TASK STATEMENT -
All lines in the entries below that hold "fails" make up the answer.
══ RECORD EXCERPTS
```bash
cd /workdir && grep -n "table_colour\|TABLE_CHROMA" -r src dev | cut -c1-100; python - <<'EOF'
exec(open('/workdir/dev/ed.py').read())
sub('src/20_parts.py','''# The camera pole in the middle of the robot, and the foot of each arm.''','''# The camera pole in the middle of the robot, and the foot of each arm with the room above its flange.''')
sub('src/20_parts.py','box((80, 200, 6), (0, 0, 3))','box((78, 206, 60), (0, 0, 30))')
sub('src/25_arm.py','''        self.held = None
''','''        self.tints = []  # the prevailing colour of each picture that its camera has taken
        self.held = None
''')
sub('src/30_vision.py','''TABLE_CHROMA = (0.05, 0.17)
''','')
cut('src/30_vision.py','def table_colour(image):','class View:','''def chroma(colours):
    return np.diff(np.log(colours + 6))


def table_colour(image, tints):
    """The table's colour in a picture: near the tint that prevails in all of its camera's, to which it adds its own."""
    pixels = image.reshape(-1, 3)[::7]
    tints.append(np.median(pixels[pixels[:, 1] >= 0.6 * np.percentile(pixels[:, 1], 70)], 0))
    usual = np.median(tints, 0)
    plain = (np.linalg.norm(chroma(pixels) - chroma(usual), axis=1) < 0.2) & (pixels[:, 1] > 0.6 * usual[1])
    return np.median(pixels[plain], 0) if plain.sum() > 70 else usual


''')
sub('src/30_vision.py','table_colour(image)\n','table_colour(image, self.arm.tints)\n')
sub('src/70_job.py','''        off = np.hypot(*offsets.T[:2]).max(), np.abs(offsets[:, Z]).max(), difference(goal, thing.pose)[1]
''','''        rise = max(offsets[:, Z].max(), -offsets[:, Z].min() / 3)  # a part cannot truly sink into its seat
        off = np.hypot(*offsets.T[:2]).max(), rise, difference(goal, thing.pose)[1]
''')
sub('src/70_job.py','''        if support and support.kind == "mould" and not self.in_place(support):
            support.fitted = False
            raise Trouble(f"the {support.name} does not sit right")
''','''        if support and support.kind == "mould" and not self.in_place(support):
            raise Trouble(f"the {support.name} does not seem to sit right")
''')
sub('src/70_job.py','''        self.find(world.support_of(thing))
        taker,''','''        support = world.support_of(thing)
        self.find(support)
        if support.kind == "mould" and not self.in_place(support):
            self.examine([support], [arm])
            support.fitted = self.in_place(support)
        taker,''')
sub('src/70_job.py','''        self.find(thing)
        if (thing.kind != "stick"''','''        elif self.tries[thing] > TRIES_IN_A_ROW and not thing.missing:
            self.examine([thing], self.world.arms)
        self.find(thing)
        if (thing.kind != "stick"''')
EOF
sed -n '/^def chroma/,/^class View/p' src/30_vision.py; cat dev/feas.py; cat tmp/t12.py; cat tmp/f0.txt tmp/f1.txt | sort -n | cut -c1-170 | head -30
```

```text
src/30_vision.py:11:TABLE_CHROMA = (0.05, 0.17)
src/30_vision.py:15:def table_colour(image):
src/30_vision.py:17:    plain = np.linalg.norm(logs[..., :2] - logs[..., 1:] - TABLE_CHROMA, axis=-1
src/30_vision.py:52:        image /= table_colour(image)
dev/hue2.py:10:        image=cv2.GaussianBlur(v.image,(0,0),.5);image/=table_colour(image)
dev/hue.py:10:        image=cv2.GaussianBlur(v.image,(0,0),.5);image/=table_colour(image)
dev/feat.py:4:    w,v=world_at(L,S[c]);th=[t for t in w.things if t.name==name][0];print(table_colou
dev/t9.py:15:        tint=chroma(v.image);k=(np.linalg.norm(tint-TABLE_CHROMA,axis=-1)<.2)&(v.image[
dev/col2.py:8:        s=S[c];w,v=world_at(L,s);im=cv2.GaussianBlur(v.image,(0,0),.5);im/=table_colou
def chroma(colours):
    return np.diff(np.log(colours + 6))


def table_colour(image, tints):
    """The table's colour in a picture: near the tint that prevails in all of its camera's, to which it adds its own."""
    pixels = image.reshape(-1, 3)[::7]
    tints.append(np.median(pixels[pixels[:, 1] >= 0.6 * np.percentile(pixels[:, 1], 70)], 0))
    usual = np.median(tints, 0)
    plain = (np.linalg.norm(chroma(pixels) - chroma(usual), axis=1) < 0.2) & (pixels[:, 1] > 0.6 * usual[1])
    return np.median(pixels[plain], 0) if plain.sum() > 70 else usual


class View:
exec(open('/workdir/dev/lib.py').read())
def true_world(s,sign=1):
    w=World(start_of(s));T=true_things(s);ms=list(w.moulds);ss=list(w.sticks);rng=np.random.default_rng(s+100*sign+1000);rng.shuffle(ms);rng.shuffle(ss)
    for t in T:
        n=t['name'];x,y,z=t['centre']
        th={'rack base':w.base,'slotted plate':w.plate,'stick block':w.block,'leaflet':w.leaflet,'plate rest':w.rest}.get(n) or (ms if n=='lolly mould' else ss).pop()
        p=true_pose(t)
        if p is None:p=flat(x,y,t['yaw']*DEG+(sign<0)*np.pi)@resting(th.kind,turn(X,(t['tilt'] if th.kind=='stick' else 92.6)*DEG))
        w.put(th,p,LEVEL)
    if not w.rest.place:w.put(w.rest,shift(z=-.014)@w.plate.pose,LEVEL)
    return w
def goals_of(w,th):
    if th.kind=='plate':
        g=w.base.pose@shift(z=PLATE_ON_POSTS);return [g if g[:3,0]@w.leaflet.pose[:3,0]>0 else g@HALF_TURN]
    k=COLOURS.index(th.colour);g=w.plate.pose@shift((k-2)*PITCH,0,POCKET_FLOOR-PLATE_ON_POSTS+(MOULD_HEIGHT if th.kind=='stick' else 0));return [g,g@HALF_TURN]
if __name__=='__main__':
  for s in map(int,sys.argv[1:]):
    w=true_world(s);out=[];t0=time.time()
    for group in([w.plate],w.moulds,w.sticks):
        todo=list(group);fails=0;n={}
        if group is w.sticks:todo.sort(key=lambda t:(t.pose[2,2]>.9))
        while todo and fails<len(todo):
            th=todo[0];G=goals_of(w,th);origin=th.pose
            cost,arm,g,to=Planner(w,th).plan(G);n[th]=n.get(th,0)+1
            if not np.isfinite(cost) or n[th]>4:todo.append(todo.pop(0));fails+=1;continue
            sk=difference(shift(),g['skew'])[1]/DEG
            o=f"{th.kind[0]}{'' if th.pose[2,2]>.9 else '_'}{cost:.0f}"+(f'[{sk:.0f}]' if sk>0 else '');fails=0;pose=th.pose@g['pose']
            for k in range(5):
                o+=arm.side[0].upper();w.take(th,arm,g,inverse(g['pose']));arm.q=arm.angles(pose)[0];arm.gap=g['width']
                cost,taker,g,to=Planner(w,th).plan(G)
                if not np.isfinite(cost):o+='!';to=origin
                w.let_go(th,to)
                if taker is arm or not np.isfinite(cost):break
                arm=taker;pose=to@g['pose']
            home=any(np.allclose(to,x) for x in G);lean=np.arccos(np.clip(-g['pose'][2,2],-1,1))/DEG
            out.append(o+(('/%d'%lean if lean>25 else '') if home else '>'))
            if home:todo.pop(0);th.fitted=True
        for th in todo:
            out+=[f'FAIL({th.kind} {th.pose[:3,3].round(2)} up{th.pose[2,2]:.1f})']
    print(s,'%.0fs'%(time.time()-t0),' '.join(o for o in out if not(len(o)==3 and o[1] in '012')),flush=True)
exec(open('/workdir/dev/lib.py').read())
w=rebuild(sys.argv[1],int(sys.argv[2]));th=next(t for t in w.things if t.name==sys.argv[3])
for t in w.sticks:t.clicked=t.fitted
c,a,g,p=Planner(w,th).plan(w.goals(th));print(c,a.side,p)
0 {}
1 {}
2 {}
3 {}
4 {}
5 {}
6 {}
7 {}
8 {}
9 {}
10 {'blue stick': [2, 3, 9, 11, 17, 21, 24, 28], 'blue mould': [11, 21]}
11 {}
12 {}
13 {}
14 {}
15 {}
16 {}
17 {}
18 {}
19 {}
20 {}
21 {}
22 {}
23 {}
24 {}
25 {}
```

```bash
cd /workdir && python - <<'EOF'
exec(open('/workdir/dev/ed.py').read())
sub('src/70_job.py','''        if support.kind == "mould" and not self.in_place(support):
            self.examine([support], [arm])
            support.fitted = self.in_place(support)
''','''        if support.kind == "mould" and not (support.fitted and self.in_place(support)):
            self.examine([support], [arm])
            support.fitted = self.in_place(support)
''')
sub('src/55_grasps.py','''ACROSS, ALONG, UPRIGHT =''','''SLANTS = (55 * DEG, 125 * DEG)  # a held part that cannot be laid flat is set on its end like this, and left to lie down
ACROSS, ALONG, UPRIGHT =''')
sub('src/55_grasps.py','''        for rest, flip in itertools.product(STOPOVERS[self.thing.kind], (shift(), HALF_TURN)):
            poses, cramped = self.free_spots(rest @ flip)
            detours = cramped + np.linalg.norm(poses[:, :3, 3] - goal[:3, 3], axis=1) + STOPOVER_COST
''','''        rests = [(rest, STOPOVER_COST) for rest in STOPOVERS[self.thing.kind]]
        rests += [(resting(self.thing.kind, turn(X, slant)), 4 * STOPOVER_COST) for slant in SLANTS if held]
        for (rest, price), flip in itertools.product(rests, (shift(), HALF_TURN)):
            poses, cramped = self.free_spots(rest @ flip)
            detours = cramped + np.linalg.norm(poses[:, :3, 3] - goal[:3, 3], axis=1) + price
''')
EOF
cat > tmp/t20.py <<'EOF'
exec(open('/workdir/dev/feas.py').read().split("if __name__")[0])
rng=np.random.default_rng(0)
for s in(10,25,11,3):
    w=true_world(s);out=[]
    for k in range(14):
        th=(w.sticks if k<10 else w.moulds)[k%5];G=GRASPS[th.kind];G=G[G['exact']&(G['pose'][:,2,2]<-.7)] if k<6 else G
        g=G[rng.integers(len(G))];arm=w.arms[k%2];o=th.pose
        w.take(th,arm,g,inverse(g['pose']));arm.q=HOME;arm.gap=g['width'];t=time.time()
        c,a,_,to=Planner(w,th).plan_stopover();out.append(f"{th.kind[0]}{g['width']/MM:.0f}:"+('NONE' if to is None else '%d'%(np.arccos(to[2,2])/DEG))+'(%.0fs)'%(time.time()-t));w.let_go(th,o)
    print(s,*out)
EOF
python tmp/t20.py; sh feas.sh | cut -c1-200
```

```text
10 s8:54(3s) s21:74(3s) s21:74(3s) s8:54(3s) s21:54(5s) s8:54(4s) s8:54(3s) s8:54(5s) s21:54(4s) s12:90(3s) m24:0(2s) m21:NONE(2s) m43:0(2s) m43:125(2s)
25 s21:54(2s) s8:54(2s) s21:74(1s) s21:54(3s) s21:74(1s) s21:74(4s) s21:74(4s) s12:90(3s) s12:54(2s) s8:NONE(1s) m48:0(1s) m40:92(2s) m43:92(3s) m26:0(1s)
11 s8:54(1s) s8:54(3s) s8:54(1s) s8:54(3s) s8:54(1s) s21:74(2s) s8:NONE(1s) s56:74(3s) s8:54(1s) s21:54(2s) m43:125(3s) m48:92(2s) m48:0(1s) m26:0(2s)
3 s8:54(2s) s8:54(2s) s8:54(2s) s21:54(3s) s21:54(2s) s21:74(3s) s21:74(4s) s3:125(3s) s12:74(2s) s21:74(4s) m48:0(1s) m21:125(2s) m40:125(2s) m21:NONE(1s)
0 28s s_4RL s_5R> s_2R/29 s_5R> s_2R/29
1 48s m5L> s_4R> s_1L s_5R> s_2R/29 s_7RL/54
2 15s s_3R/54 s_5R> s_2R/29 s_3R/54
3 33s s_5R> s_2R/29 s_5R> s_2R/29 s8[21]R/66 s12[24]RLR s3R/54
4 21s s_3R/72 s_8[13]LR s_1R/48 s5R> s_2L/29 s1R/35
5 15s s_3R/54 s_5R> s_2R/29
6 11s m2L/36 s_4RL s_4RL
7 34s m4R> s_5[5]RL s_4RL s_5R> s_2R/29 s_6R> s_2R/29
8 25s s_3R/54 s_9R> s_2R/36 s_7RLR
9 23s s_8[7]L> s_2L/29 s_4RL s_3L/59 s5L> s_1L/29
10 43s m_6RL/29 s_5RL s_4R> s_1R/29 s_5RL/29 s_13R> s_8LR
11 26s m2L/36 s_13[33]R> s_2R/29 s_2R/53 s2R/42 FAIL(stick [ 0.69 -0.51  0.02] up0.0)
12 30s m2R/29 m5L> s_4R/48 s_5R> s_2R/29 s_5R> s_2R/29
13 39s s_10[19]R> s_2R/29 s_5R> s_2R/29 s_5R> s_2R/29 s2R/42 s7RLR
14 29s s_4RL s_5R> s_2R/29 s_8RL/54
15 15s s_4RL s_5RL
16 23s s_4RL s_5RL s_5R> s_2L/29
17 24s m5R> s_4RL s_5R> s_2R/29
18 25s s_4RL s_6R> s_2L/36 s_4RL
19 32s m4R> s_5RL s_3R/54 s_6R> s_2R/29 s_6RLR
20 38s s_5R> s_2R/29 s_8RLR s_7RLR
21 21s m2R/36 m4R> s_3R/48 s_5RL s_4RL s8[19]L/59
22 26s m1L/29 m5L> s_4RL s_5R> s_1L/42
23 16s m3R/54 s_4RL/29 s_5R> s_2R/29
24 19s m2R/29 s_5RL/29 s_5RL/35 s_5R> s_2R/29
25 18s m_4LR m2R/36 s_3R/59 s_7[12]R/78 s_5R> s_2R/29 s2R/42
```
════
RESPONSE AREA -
        todo=list(group);fails=0;n={}
        while todo and fails<len(todo):
            if not np.isfinite(cost) or n[th]>4:todo.append(todo.pop(0));fails+=1;continue
            o=f"{th.kind[0]}{'' if th.pose[2,2]>.9 else '_'}{cost:.0f}"+(f'[{sk:.0f}]' if sk>0 else '');fails=0;pose=th.pose@g['pose']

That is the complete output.